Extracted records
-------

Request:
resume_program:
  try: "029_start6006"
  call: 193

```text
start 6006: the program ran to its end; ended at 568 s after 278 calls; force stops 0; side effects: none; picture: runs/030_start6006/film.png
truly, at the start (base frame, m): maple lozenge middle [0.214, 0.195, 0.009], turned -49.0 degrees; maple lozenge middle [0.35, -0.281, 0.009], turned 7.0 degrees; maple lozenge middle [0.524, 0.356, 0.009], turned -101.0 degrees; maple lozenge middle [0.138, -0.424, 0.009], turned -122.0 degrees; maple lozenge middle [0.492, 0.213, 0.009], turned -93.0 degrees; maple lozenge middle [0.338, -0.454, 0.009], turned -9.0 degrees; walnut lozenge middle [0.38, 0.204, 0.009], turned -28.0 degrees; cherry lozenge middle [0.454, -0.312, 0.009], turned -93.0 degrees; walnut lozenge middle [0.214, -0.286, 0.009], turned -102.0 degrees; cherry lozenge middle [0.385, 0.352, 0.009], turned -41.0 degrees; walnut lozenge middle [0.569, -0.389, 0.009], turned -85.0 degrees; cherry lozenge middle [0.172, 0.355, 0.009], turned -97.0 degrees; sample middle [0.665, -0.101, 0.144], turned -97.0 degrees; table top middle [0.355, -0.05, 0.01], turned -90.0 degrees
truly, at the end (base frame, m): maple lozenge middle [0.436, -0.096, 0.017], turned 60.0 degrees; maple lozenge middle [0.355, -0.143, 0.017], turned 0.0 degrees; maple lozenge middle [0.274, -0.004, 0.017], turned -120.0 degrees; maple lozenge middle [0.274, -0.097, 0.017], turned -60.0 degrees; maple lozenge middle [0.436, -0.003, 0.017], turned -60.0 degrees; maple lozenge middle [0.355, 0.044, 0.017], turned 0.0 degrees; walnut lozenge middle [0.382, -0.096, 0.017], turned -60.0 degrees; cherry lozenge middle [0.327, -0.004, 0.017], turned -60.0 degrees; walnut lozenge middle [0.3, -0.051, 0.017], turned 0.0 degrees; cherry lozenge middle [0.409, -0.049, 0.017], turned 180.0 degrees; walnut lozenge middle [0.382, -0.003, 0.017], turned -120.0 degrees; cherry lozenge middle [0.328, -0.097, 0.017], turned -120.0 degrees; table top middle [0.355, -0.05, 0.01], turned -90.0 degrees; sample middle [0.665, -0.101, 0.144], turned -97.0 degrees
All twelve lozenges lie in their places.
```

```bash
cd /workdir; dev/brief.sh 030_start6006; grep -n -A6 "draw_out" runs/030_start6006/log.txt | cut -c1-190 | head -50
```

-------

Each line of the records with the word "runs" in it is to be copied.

start 6006: the program ran to its end; ended at 568 s after 278 calls; force stops 0; side effects: none; picture: runs/030_start6006/film.png
cd /workdir; dev/brief.sh 030_start6006; grep -n -A6 "draw_out" runs/030_start6006/log.txt | cut -c1-190 | head -50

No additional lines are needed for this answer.